Back in the early 2000s when I was working at the BBC I was starting to have to write a whole series of “Requests for Proposals” – documents outlining a particular need that we were looking for a supplier to fill.
Being a diligent sort, I wanted to find a course to go on to learn about what I was doing. But I couldn’t find anything. It was, remember, the early 2000s, a time when everything wasn’t yet on the Internet. But what I did find was a proposal-writing course, and it seemed as good an idea to understand what it was that potential suppliers were being trained to do to solicit business to get better at running those processes.
I suppose that looking from the other side is something that has become a stock tactic for me throughout my career, and after my recent job change I once again make the shift from client to supplier. And as a result once again find myself writing proposals rather than issuing requests for them.
For public sector organisations in the UK, the approach to finding suppliers has changed a fair bit in my career. Everything used to be up to the client, but these days there are myriad purchasing frameworks that allow for the compliant purchasing of goods and services.
A framework in simple terms is a shared marketplace where clients and suppliers are brought together through the medium of a consistent process, run by a third party, for matching needs to products and services. It’s like matchmaking, but for government agencies and computer software. So not like matchmaking at all on second thoughts.
I first got to experience frameworks when I was working as a freelance consultant in the 2010s. I worked for government organisations issuing needs through a framework. I worked as an associate for potential suppliers responding to need requests.

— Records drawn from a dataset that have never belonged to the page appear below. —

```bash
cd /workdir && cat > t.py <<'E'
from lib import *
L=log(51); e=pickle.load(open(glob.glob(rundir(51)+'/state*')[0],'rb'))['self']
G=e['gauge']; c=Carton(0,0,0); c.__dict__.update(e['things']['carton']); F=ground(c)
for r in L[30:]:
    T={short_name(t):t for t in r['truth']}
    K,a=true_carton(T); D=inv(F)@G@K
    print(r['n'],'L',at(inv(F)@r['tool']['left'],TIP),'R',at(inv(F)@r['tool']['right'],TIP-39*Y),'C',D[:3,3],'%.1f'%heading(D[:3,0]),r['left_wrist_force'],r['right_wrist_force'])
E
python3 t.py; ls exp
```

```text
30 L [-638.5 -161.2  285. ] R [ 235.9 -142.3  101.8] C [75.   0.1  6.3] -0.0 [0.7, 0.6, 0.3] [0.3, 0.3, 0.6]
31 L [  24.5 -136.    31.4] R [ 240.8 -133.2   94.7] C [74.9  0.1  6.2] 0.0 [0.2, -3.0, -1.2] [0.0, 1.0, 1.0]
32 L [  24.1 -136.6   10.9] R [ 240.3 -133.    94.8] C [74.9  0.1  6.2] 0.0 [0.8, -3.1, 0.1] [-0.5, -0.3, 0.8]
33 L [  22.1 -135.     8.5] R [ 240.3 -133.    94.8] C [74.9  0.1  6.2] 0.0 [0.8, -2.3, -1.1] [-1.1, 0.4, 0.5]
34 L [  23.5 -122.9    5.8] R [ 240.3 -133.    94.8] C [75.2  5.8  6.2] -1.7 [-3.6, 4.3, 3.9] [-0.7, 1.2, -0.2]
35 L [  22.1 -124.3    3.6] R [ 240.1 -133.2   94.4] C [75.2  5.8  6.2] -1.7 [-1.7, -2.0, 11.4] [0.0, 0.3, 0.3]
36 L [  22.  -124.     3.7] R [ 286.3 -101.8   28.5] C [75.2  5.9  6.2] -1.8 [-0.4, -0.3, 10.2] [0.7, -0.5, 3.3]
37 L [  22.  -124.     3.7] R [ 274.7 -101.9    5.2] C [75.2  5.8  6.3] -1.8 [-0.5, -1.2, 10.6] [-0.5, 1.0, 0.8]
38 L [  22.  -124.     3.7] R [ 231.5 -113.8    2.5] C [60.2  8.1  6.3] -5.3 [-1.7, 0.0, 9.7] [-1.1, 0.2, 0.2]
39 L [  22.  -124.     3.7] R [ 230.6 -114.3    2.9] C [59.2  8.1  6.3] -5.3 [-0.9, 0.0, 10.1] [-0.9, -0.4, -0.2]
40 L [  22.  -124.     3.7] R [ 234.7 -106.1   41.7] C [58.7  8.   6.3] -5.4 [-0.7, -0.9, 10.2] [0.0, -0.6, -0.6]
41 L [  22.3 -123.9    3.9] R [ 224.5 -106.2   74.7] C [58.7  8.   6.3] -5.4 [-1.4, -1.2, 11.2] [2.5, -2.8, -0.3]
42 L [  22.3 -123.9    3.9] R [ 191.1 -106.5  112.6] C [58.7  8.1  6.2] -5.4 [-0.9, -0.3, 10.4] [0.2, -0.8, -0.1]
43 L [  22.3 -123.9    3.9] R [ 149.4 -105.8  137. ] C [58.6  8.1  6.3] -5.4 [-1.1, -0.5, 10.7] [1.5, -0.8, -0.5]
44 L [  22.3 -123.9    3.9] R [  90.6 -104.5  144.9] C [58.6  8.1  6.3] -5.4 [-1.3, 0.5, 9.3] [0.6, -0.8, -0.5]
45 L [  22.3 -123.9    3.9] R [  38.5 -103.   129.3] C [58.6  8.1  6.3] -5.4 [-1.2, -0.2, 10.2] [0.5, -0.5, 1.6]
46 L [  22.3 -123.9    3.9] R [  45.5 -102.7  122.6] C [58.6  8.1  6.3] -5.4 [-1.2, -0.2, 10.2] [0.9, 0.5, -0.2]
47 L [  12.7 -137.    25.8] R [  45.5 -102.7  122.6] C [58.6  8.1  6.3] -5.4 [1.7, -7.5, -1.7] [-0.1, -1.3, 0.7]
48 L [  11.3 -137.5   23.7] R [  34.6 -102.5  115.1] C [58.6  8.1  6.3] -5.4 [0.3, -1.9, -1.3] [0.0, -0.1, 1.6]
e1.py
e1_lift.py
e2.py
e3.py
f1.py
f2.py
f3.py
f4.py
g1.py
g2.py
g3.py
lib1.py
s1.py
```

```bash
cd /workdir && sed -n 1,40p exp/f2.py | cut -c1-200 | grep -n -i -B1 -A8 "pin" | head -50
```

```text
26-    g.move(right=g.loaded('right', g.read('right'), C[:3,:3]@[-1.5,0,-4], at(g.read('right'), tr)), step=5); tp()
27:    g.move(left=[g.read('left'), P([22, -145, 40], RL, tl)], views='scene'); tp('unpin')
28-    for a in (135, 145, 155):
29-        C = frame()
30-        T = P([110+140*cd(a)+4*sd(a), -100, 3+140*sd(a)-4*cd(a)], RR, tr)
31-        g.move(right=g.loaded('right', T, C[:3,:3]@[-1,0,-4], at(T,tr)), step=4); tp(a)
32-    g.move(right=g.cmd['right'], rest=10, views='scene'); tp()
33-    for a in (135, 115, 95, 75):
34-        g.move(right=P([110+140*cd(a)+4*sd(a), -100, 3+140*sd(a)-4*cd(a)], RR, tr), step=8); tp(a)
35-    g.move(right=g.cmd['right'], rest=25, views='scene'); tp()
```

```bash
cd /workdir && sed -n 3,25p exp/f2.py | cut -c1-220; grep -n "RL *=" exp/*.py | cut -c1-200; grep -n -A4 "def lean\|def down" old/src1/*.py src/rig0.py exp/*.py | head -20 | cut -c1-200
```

I even did a little bit of work with the Crown Commercial Service who manage a number of the frameworks.
In my time at RHP I introduced the concept of using the DOS framework for running a couple of big tendering exercises – one for a digital services partner to manage and develop our website, and one for a business systems partner to provide our core back-office systems.
Today, literally today, I’m working with some colleagues to complete a first-stage application for a piece of work with a government body.
One of my colleagues yesterday said it would be interesting to hear what it’s like on the receiving end of a framework process, so here are some reflections…
A framework process can, unless the need is remarkably niche, generate a very large number of responses. They tend to fall into one of three categories:
- there are the “throw mud at a wall” suppliers who churn out low-quality responses to presumably a high volume of processes on the chance that they might get through to the later stages of some of them. I can’t believe that they ever do.
- there are the highly polished responses from suppliers big enough to staff an entire bid team whose sole purpose in life is to complete tender submissions. These may or may not be useful but you often have to scrape off the polish.
- there are the ones that people have really put time into creating.
Suppliers who are completely unknown to a client may come through a process successfully. Interestingly it happened for me with the Digital partner at RHP and that was using a blind first sort (the evaluation team didn’t know the identities of any of the bidders). However, I imagine in most cases you’ll be more likely to be successful if you are somehow already known to the potential client – but being known isn’t a guarantee of success in any way.
The first sort process can be very, very arbitrary. Questions at this point tend to both be very general, and also very specific in how they are to be answered. There will be strict word count limits and these will be enforced – if you can’t follow instructions then don’t expect to be taken seriously, even if being disqualified for using 101 words feels very unfair.
Also don’t think you can hack it by doing things like including URLs to lots more information. These qualifying questions are short for a reason and the likelihood is that external links simply won’t be read.
The process also reinforces the reality of how ambiguous the written word can be. How you interpret a question may or may not be the way in which the person who wrote it intended it to be understood. Spend some time thinking about different ways the question could be interpreted, particularly if incredibly vague terms like “Business Analysis” are used. This is where knowledge of the prospective client is most valuable.
There’s then a question about how the client has the knowledge to intelligently purchase? If they need a service how have they got the expertise to specify the service that they need? Do they have the skills and expertise to purchase in-house? Are they working with a specialist consultant? Are they using services like Gartner? Are they just winging it?
If you think writing a framework application can be bad, just imagine how draining it is to have to read a few dozen of the things. I’m sure that this impacts different people in different ways, but for me it just made me increasingly intolerant of silly mistakes as the process went on. Get your submission written by someone who can actually write well. You’d be amazed how many aren’t.
If there are lots of applications it’s draining.
For this reason, moderation of scores is important. People score individually but then go through a process to get to a consensus. Those discussions can be really useful to properly get a feel of different bids. The key learning there though – points aren’t simply averaged across all of the scorers..
With DOS I think there are generally 2 form-based stages and then a presentation stage. Stage one is simply qualification. It will be high level. The answers will be short. Stage two gets much more specific and will be where the real work is needed by prospective suppliers. It’s not until the presentation stage though that any real chemistry between people comes into play (and that’s been lessened a bit by the increased use of online meetings).
Finally, as a potential provider always keep in mind that the framework isn’t the client’s. Don’t blame them for silly restrictions (like word counts). It’s probably as frustrating for them too.